>  今週のトピックス >  No.1893
社内のコンプライアンス違反
上司や社内窓口へ「知らせる」のは2割台
●  コンプライアンス意識の高まりと実際の行動は、必ずしもリンクしない
  第一法規株式会社と株式会社スパイアは、共同で会社員を対象にした「コンプライアンスに関するアンケート調査」を行った。同調査は、コンプライアンスという言葉やその内容が周知・普及しつつあることを背景に、意識や行動といった動向を把握するために実施したものである。
  その調査結果によると、コンプライアンスを「意識している」 人が5割(44.9%)近くに及ぶのに対し、実際に職場内でコンプライアンス違反があった場合に、上司や内部通報窓口に「知らせる」のは、その半数程度の2割台(26.4%)にとどまった。
  今回の調査結果を全般的にみると、コンプライアンスに対する認識や意識の高まりが見られる一方で、それが必ずしも実際の行動に結びつくとは言えないことや、研修の受講が必ずしも十分な理解につながっているとは言い切れない状況などが浮かび上がってきており、各企業もこれらをふまえて真剣に対応する必要がありそうである。
●  コンプライアンス違反が懸念される分野のトップは「労働時間・賃金」
  コンプライアンス違反の発生が懸念される分野に関する質問に対しては、「労働時間・賃金」「人権侵害」「労働安全」が比較的多くあがっている。「起こりそう」と「どちらかといえば起こりそう」を合わせると「労働時間・賃金」分野で54.8%、「人権侵害」分野で37.4%、「労働安全」分野で36.9%となっている。厳しい社会経済情勢や雇用動向等を背景に、労働環境全般への関心・心配の高まりや、安心して働くことのできる職場づくりを求めていると捉えることができる。

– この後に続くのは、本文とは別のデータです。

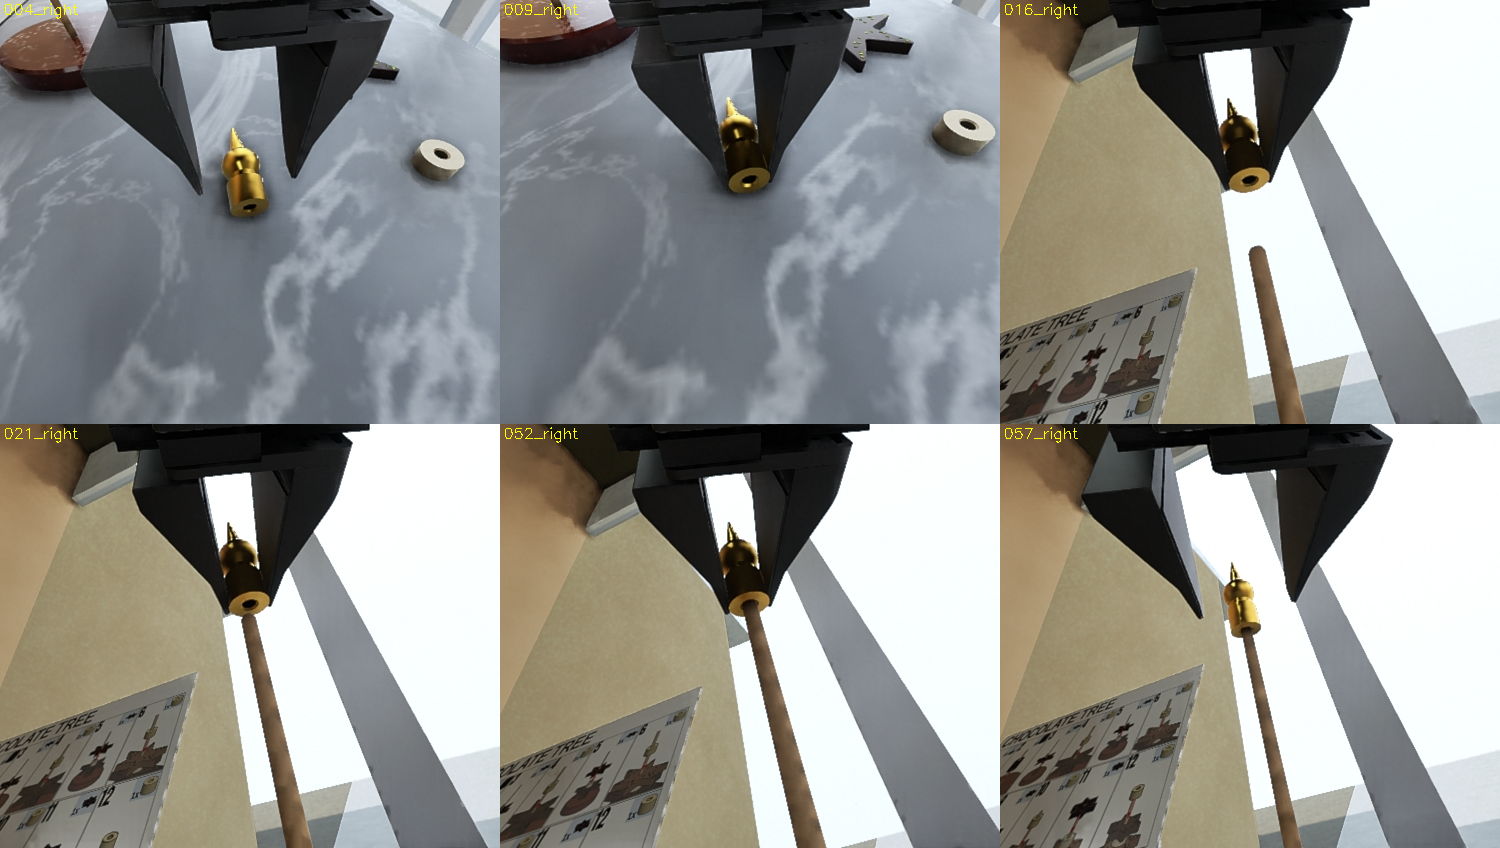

  実際に、ここ最近のコンプライアンス違反で一番注目を浴びている内容と言えば、残業代未払いの問題である。大手企業、中小企業ともに最も意識しなければならない項目であるが、名ばかり管理職の問題や労働時間を正確に把握していないことなど問題は山積みである。
  まずは、基本となる法律や通達をしっかり理解したうえで、全社的に正しい運用実務を行うことが重要であり、万が一のときの企業が抱えるリスクというものをトップに自覚させることも重要である。
●  コンプライアンス研修受講経験がある人は約6割
  会社におけるコンプライアンス関連研修の受講経験の質問については、全体の6割(60.2%)が「受講したことがある」と答えているのに対し、コンプライアンスに関する会社の方針等に関する理解度としては、「十分理解している」は3割台(34.3%)にとどまっている。「どちらかというと理解している」を含めると、全体の9割(93.1%)は何らかの形で理解をしていると捉えられるが、あくまで本人の主観であり、実際にはどの程度理解できているかは指標もないのでわかりにくい。
  理想的なコンプライアンス研修を開催するうえで大事なことは3つある。まず1つ目は、受講者全員が内容と各企業の方針をよく理解できること。2つ目は、今までの意識を変えるきっかけができること。3つ目は、個別の行動に実際に反映され、結果としてあらわれることである。そのためには、受講者の意見・感想などを細かく分析したり、上司や内部通報窓口への通報を妨げている本当の理由について、徹底的に個別ヒアリングなどで掘り下げることも時には必要となる。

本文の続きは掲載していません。